Two days later, Webster was hanged at Camp Lee. Wilson and I learned all about it the morning after, when the news-sheets gave out every detail of the event. They took especial care to relate that when the trigger for the drop was first drawn, the hangman’s noose slipped, sending the condemned man falling all the way to the hard-packed earth. Half hung and partially stunned, was how the Dispatch described him, the reporter telling with greedy, eager words how Webster was raised up a second time, a new rope laid around his neck, and then let to
swing in the air, until the very last of life was choked from him. Dead as John Brown was for trying to free the slaves, and Dangerfield Newby for wanting to free his own family. I still couldn’t tell Webster from the king of Prussia. But what worried me was whether I could tell his fate from my own.

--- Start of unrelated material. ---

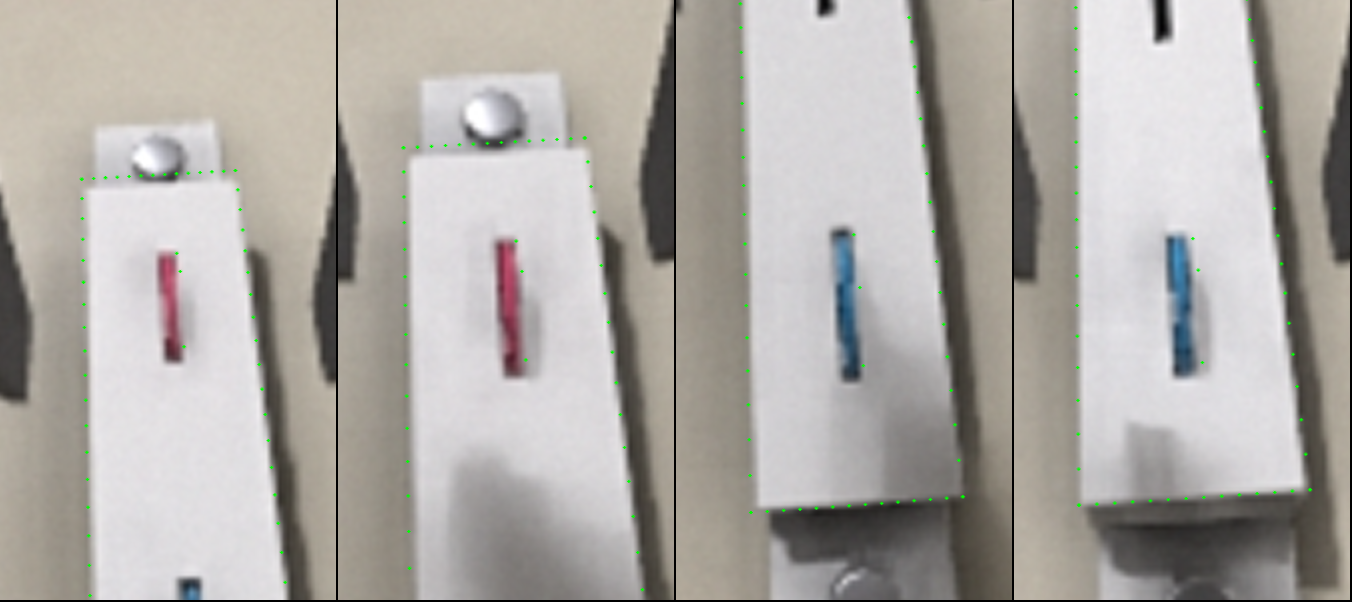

I was careful to carry on about the Gray House as though I took no notice of the war, had no inkling of how either soldier or spy was meeting his demise. So I set myself to giggling with Sophronia as we beat the carpets clean on the twelfth May. Mama always made a game of the chore, when we changed the Van Lew mansion over to its summer appurtenances each year. She would pick a bright Saturday morning to hang the carpets in the yard, Daisy and Lilly and I shouting and laughing as we clapped at the heavy weaves. I’d tumble into our pallet more exhausted than usual that night, but happy, too, as I anticipated the scent of the lavender Mama would bathe in the next day at Papa’s cabin.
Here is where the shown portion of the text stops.